A refueling ship is basically a militarized gas miner with a lot of docking ports. You drive it to a source of caslon/hydrogen and use ctrl-click to deploy it on the source. Then you can select your fleet or whatever and order them to refuel at the deployed ship.


It really should be in the OP or something that first timers should not play age of shadows. The game is confusing and frustrating enough without the UI tricking you into thinking that you're supposed to start on the absolute hardest and most teeth gnashing hardcore mode. I'm sure plenty of people have been all gently caress this pirate ridden game without ever experiencing the goodness beneath.

Yeah, the only reason I know about this at all because of Grey Hunter's Thousand Year AAR; he recently made the switch from Paradox games to Distant Worlds, and it looked too good not to try. His first update involved him getting just massacred by pirates at the very beginning, so I figured I was doing OK since I didn't have my first three stations immediately destroyed. :v:


So another question: what makes a powerful warship? I'm currently just racing ahead in military tech relative to my other branches, since they've all been slowed by hyperdrive and colonization research projects, which I gather are much larger than the average project of that level. But are my ships going to be pretty useless until I can get better reactors and sensors and such?

Bloodly
Nov 3, 2008

Not as strong as you'd expect.
Shields are key. Armour helps, of course. You REALLY want to get the 'standard' hyperdrive, blasters, reactors, and shields as soon as possible before making a real warfleet, if only to keep from having to retrofit multiple times. Maybe some energy collectors, too.

Demiurge4
Aug 10, 2011

Energy collectors are wasted on anything that isn't spending most of its time in a system, and on military ships its space that could be used to put on more shields or guns. Stations and construction ships are the only thing I bother giving collectors and a thing to note is that the energy actually collected scales off distance from the sun. So stations on ice planets on the edge of a system actually need more collectors so it's worth putting an extra one or two on all your designs to make up the difference on static usage.

Comstar
Apr 20, 2007

Are you happy now?
How many engines/shields/batteries etc do you need? I want to make my own ships, but I don't want to have to redesign them every 5 minutes when I get a new tech.

PittTheElder
Feb 13, 2012

:geno: Yes, it's like a lava lamp.

Alright, I have most of that researched, just have to get the reactors. By standard hyper drive I'm assuming you mean the one after warp bubbles.
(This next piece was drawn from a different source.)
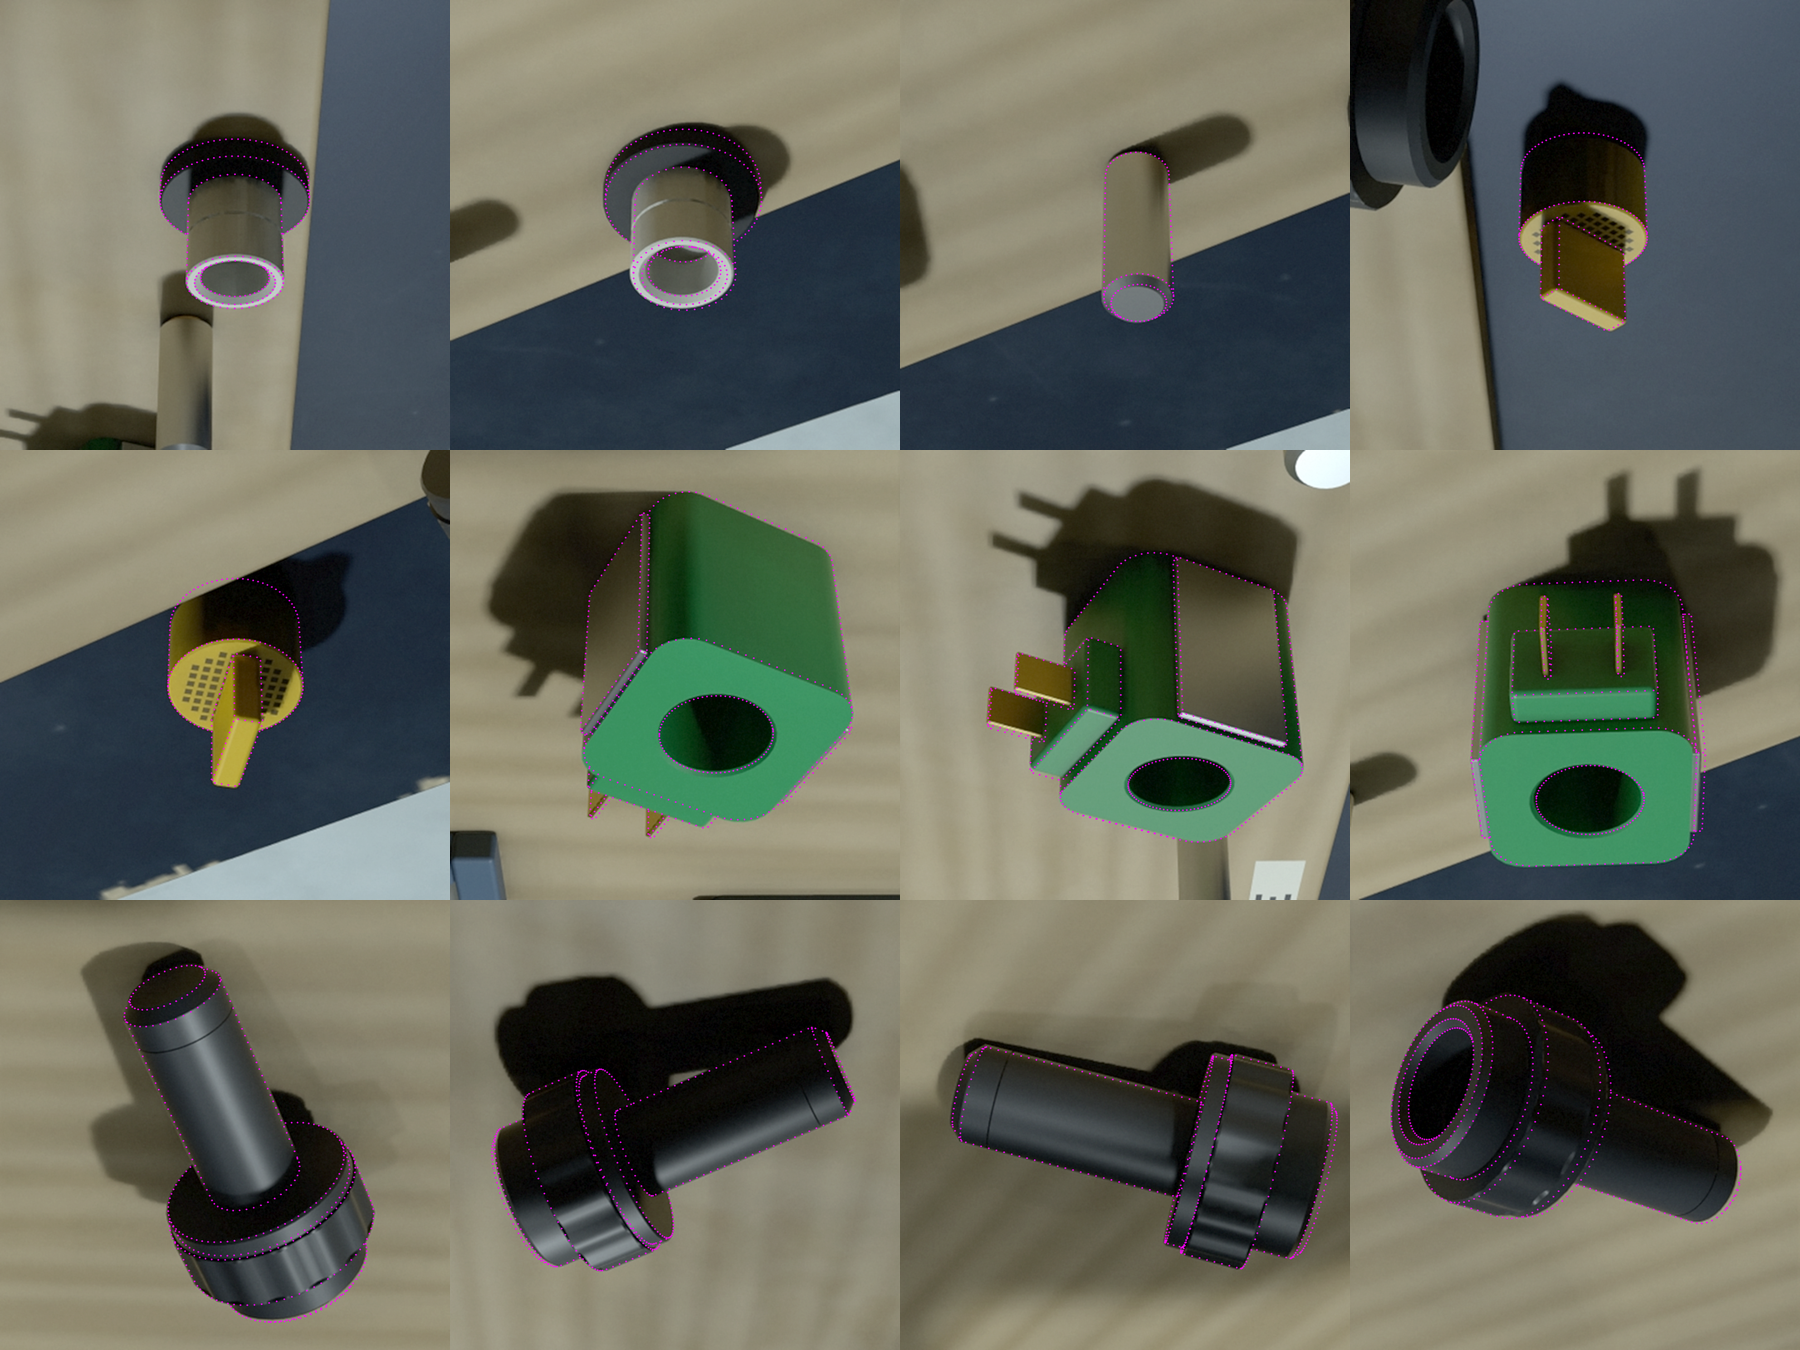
Should I be designing my own ships, or is the AI acceptably decent at it? Is there a particular branch of weapons that's good, or should u have a mix of everything? What counts as a real fleet? I'm currently focused on building just such a fleet so I can cancel the 1000 credit protection agreement I have.

Gwyrgyn Blood
Dec 17, 2002

So what's the trick with your research being capped? The help seems to suggest it's based on your strategic value, but is there any way I can directly work to improve my research speed since building more stations seems to have extremely diminished returns? Any non-obvious ways to improve my strategic value?

Demiurge4
Aug 10, 2011

Gwyrgyn Blood posted:

So what's the trick with your research being capped? The help seems to suggest it's based on your strategic value, but is there any way I can directly work to improve my research speed since building more stations seems to have extremely diminished returns? Any non-obvious ways to improve my strategic value?

Your research potential is based on your population, the more population you have the more labs you can get full benefit from. In general it's better to stick to research locations because the percentage bonuses work in your favour but in the early game it's worth sticking at least one of each base around your homeworld.

V for Vegas
Sep 1, 2004

THUNDERDOME LOSER

Popular Thug Drink posted:

It really should be in the OP or something that first timers should not play age of shadows. The game is confusing and frustrating enough without the UI tricking you into thinking that you're supposed to start on the absolute hardest and most teeth gnashing hardcore mode. I'm sure plenty of people have been all gently caress this pirate ridden game without ever experiencing the goodness beneath.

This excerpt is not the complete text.